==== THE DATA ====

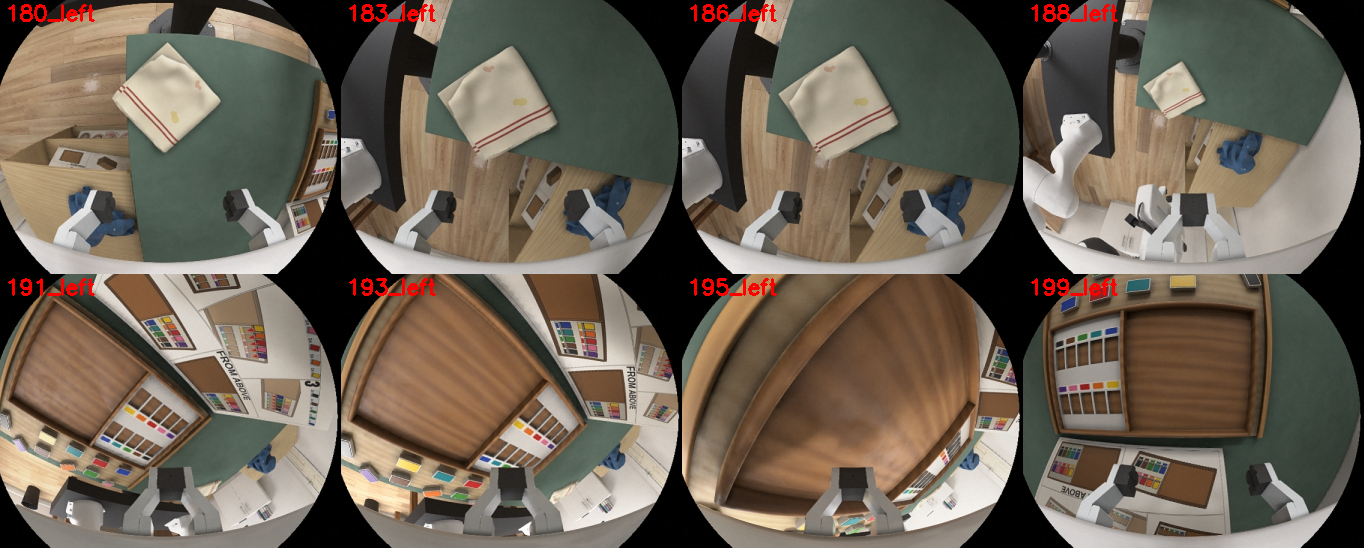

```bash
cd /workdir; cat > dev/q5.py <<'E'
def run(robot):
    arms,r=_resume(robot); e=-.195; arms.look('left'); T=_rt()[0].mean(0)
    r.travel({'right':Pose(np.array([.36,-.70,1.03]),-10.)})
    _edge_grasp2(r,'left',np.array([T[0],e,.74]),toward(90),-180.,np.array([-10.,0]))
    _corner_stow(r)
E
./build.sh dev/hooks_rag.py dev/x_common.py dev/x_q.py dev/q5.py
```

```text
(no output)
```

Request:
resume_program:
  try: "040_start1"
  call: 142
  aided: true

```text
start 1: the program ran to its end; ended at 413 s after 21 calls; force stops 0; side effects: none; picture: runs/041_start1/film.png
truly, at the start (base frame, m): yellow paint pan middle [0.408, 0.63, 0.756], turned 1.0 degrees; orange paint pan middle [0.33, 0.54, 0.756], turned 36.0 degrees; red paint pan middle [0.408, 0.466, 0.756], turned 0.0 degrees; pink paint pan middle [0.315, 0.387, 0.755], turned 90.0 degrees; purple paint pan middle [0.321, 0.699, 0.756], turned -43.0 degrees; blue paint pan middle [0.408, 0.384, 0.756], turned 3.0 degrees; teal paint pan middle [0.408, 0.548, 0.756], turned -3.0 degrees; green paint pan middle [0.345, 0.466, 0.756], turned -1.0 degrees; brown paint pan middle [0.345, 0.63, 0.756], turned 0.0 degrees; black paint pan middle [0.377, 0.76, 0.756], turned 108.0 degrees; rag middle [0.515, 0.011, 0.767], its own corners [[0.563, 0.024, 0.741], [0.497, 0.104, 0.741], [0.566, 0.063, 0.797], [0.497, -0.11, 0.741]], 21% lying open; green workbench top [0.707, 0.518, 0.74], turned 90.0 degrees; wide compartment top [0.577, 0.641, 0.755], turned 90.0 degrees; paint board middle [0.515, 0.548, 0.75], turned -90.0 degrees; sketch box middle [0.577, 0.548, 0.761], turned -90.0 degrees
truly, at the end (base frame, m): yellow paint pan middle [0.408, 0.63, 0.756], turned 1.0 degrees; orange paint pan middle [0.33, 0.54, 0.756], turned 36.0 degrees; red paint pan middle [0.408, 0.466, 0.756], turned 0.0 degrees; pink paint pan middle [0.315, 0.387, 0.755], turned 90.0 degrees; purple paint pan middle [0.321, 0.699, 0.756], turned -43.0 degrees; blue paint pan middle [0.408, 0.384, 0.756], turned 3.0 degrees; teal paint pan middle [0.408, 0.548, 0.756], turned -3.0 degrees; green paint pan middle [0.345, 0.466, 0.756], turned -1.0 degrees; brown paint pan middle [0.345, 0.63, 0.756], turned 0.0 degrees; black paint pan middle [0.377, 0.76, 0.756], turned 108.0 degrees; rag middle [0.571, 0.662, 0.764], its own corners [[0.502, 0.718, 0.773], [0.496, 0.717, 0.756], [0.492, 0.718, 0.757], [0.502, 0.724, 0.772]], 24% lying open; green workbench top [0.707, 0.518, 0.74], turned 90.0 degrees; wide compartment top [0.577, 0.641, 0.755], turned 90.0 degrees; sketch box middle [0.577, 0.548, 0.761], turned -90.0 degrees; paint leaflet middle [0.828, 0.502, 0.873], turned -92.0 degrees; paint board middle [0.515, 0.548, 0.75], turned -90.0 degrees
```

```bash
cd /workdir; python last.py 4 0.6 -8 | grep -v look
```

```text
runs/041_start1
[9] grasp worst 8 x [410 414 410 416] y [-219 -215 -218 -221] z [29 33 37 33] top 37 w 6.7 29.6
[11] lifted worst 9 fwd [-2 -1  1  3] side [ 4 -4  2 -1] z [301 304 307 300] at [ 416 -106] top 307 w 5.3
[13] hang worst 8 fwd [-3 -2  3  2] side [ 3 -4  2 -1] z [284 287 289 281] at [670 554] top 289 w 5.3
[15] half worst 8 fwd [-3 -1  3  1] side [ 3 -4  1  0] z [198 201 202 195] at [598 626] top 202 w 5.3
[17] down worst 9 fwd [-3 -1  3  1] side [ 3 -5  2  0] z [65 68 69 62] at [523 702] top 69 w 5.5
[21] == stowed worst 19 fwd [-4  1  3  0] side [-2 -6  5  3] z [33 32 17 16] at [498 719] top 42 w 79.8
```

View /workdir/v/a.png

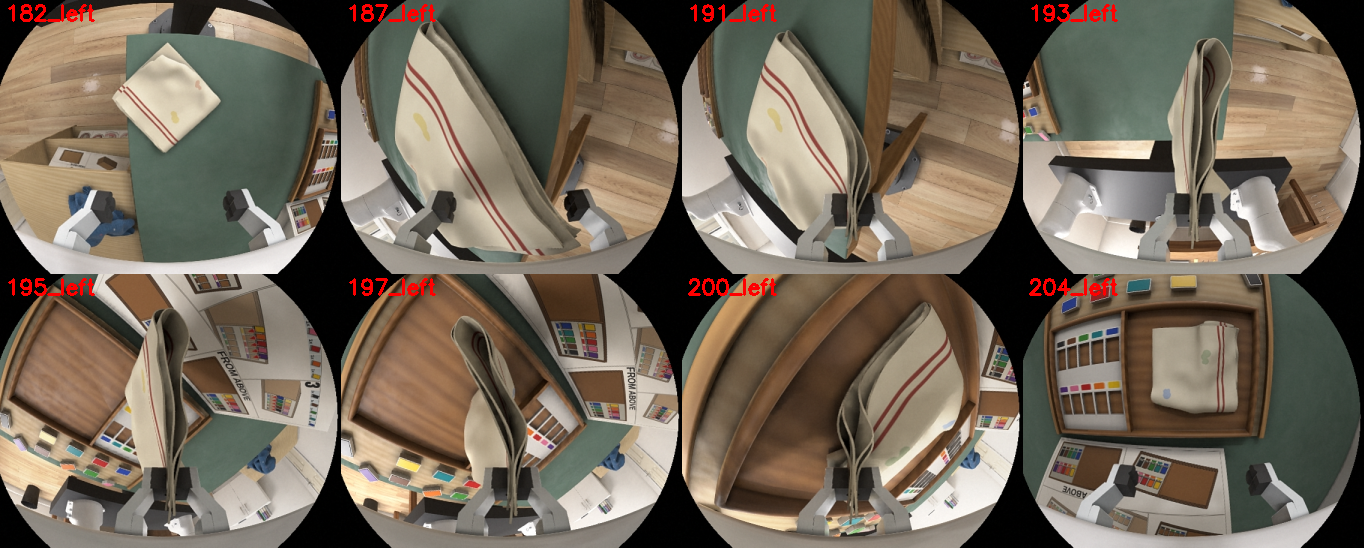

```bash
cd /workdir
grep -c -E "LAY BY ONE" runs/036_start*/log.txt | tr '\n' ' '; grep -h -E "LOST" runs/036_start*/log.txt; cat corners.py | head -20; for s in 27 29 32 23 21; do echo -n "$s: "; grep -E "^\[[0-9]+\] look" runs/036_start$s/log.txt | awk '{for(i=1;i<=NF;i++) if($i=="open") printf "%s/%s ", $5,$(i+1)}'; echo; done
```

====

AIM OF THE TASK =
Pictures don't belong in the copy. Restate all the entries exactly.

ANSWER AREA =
```bash
cd /workdir; cat > dev/q5.py <<'E'
def run(robot):
    arms,r=_resume(robot); e=-.195; arms.look('left'); T=_rt()[0].mean(0)
    r.travel({'right':Pose(np.array([.36,-.70,1.03]),-10.)})
    _edge_grasp2(r,'left',np.array([T[0],e,.74]),toward(90),-180.,np.array([-10.,0]))
    _corner_stow(r)
E
./build.sh dev/hooks_rag.py dev/x_common.py dev/x_q.py dev/q5.py
```

```text
(no output)
```

Request:
resume_program:
  try: "040_start1"
  call: 142
  aided: true

```text
start 1: the program ran to its end; ended at 413 s after 21 calls; force stops 0; side effects: none; picture: runs/041_start1/film.png
truly, at the start (base frame, m): yellow paint pan middle [0.408, 0.63, 0.756], turned 1.0 degrees; orange paint pan middle [0.33, 0.54, 0.756], turned 36.0 degrees; red paint pan middle [0.408, 0.466, 0.756], turned 0.0 degrees; pink paint pan middle [0.315, 0.387, 0.755], turned 90.0 degrees; purple paint pan middle [0.321, 0.699, 0.756], turned -43.0 degrees; blue paint pan middle [0.408, 0.384, 0.756], turned 3.0 degrees; teal paint pan middle [0.408, 0.548, 0.756], turned -3.0 degrees; green paint pan middle [0.345, 0.466, 0.756], turned -1.0 degrees; brown paint pan middle [0.345, 0.63, 0.756], turned 0.0 degrees; black paint pan middle [0.377, 0.76, 0.756], turned 108.0 degrees; rag middle [0.515, 0.011, 0.767], its own corners [[0.563, 0.024, 0.741], [0.497, 0.104, 0.741], [0.566, 0.063, 0.797], [0.497, -0.11, 0.741]], 21% lying open; green workbench top [0.707, 0.518, 0.74], turned 90.0 degrees; wide compartment top [0.577, 0.641, 0.755], turned 90.0 degrees; paint board middle [0.515, 0.548, 0.75], turned -90.0 degrees; sketch box middle [0.577, 0.548, 0.761], turned -90.0 degrees
truly, at the end (base frame, m): yellow paint pan middle [0.408, 0.63, 0.756], turned 1.0 degrees; orange paint pan middle [0.33, 0.54, 0.756], turned 36.0 degrees; red paint pan middle [0.408, 0.466, 0.756], turned 0.0 degrees; pink paint pan middle [0.315, 0.387, 0.755], turned 90.0 degrees; purple paint pan middle [0.321, 0.699, 0.756], turned -43.0 degrees; blue paint pan middle [0.408, 0.384, 0.756], turned 3.0 degrees; teal paint pan middle [0.408, 0.548, 0.756], turned -3.0 degrees; green paint pan middle [0.345, 0.466, 0.756], turned -1.0 degrees; brown paint pan middle [0.345, 0.63, 0.756], turned 0.0 degrees; black paint pan middle [0.377, 0.76, 0.756], turned 108.0 degrees; rag middle [0.571, 0.662, 0.764], its own corners [[0.502, 0.718, 0.773], [0.496, 0.717, 0.756], [0.492, 0.718, 0.757], [0.502, 0.724, 0.772]], 24% lying open; green workbench top [0.707, 0.518, 0.74], turned 90.0 degrees; wide compartment top [0.577, 0.641, 0.755], turned 90.0 degrees; sketch box middle [0.577, 0.548, 0.761], turned -90.0 degrees; paint leaflet middle [0.828, 0.502, 0.873], turned -92.0 degrees; paint board middle [0.515, 0.548, 0.75], turned -90.0 degrees
```

```bash
cd /workdir; python last.py 4 0.6 -8 | grep -v look
```

```text
runs/041_start1
[9] grasp worst 8 x [410 414 410 416] y [-219 -215 -218 -221] z [29 33 37 33] top 37 w 6.7 29.6
[11] lifted worst 9 fwd [-2 -1  1  3] side [ 4 -4  2 -1] z [301 304 307 300] at [ 416 -106] top 307 w 5.3
[13] hang worst 8 fwd [-3 -2  3  2] side [ 3 -4  2 -1] z [284 287 289 281] at [670 554] top 289 w 5.3
[15] half worst 8 fwd [-3 -1  3  1] side [ 3 -4  1  0] z [198 201 202 195] at [598 626] top 202 w 5.3
[17] down worst 9 fwd [-3 -1  3  1] side [ 3 -5  2  0] z [65 68 69 62] at [523 702] top 69 w 5.5
[21] == stowed worst 19 fwd [-4  1  3  0] side [-2 -6  5  3] z [33 32 17 16] at [498 719] top 42 w 79.8
```

View /workdir/v/a.png


```bash
cd /workdir
grep -c -E "LAY BY ONE" runs/036_start*/log.txt | tr '\n' ' '; grep -h -E "LOST" runs/036_start*/log.txt; cat corners.py | head -20; for s in 27 29 32 23 21; do echo -n "$s: "; grep -E "^\[[0-9]+\] look" runs/036_start$s/log.txt | awk '{for(i=1;i<=NF;i++) if($i=="open") printf "%s/%s ", $5,$(i+1)}'; echo; done
```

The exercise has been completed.